JALALABAD (PAN): Officials say the Hesarak district of Nangarhar province has been under siege from insurgents and has been out of government’s control for seven months.
Abdul Khaliq Maroof, the district’s administrative head, told Pajhwok Afghan News he has discussed the problem many times with the provincial administration, but no remedial steps had been taken so far.
Maroof said the insurgents were killing and harassing people, but lacked resources and personnel to take on them. “People are tortured and seized by militants, but we don’t have weapons to fight them with.”
He said the district was protected from falling to insurgents only with support of his family and relatives, but he warned this support would stop if the government fails to provide help.
“We have snapped contacts with the provincial administration due to its constant apathy” the official said, making clear he would resume interaction with the governor’s office only when a massive security operation was launched in the district.
“I have protected the district for the past seven months on my own. But now, I am running out of even my personal resources,” the district chief complained.

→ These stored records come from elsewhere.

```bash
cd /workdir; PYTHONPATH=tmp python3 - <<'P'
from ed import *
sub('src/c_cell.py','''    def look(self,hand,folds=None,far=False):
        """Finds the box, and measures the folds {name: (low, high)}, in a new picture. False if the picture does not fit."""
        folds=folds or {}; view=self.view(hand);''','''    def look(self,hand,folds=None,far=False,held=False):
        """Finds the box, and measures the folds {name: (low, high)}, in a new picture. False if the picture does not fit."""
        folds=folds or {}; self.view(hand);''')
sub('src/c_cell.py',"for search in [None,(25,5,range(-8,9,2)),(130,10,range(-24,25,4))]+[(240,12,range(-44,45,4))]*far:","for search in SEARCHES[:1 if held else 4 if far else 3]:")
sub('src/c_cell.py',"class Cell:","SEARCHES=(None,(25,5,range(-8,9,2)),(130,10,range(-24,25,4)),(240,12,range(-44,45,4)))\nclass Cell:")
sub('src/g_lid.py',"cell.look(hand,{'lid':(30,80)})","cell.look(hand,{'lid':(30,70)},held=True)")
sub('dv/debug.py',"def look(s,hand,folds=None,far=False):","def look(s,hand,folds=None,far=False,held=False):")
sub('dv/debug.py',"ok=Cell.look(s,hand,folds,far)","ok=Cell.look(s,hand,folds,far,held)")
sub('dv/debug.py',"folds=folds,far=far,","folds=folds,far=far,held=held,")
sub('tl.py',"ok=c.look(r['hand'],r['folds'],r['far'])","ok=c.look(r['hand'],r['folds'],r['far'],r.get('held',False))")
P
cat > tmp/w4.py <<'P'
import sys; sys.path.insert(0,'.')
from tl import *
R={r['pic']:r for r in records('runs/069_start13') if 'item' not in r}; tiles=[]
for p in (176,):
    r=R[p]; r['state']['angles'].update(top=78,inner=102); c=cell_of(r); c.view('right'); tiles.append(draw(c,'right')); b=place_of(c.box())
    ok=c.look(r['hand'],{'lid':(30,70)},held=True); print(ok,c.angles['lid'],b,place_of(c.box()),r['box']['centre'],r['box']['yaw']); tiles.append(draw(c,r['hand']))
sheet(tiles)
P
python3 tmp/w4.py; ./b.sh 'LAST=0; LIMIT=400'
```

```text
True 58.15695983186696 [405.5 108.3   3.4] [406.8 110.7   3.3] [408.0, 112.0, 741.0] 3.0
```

He estimated over 1,000 local and foreign militants were active in the district, which had 48 policemen — most of them his relatives. Even, weapons were supplied by his relatives and locals, he claimed.
A provincial security official, who did not want to be named, said the district chief had clashed over the telephone with the governor on the issue of weapons supply.
Locals confirmed the district had been under Taliban’s siege for the past seven months, forcing many residents to flee their homes.
A tribal elder, Dr Muhammad Naeem, said a recent uprising against the insurgents had failed and its members fled the area after the government refused to support them.
Another elder, Sultan Jan, said insurgents continued to attack the town. Six people were killed in the most recent assault on the residence of an influential man.
“Fighting has been ongoing for three days in Hesarak,” Jan said, warning the district could fall to the militants anytime.
But the governor’s spokesman Ahmad Zia Abdulzai and police chief Masoom Khan Hashimi dismissed the impression that Hesarak was on the verge of being lost to rebels. They refused commenting on the shortage of weapons and police force.